Here's another homage to the old Larry King USA TODAY columns.
1. Isn't it a perfect epitomy of the age we live in when the old euphemism "the f-word" has been replaced by the new euphemism "the f-bomb"?
2. Yes, I downloaded the new Radiohead album IN RAINBOWS and found it to be the most listenable and accessible since Thom Yorke spent most of a decade in the wilderness of experimentation. But I wonder sometimes about the way Radiohead and its management have trained the rock press to applaud everything the band does as sheer unadulterated genius. And, given the recent exodus of veteran artists from traditional record labels to controlling their own careers (it's probably considered irrelevant to have a memory of John Prine doing exactly this over two decades ago), it's kind of amusing to see Radiohead treated as if they're the first band to think of such a radical notion.
3. Tim Rutten, in Saturday's LOS ANGELES TIMES, paused in the middle of an article about Ann Coulter's anti-Semitism (another in her periodic "everyone should convert to Christianity" rants which began after 9/11) to mention the current belief system that offensive speech must be silenced. Unfortunately, the Left and Right won't let go of this notion. And don't get me started about certain members of the Los Angeles poetry community--where the bar for "offensiveness" tends to be set according to whether or not you're talking about someone universally regarded as "popular."

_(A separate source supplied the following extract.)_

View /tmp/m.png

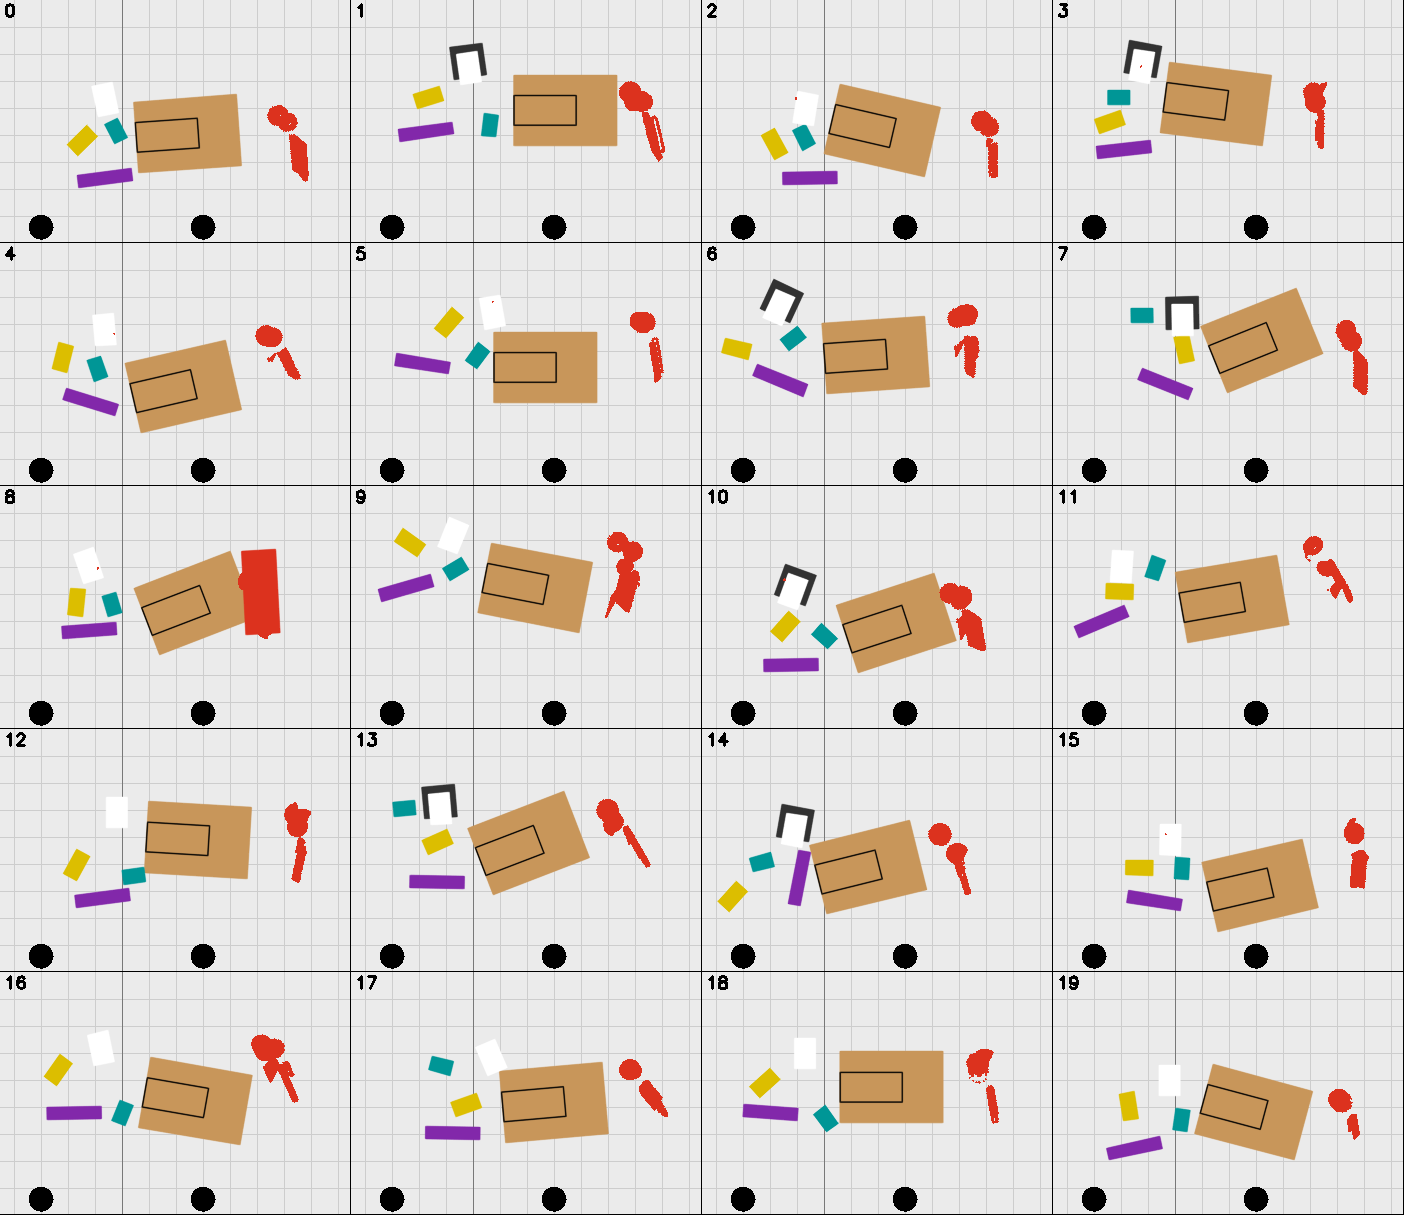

4. Having been to San Francisco last week, it's quite sobering to observe the gentrification going on in the poorer neighborhoods (just like neighboring city Oakland and my city Los Angeles) where mayor Gavin Newsom is hot to lock up homeless people for "quality of life" violations (meaning "get them out of the eyelines of the affluent and the tourists") and even hotter to build more housing for the Priveleged Classes at the expense of the less well-off. At this rate, maybe Alcatraz could be razed to build luxury condos for those who like the idea of island living and safe isolation from the little people--becoming the equivalent of BLADE RUNNER's Off-World Colonies.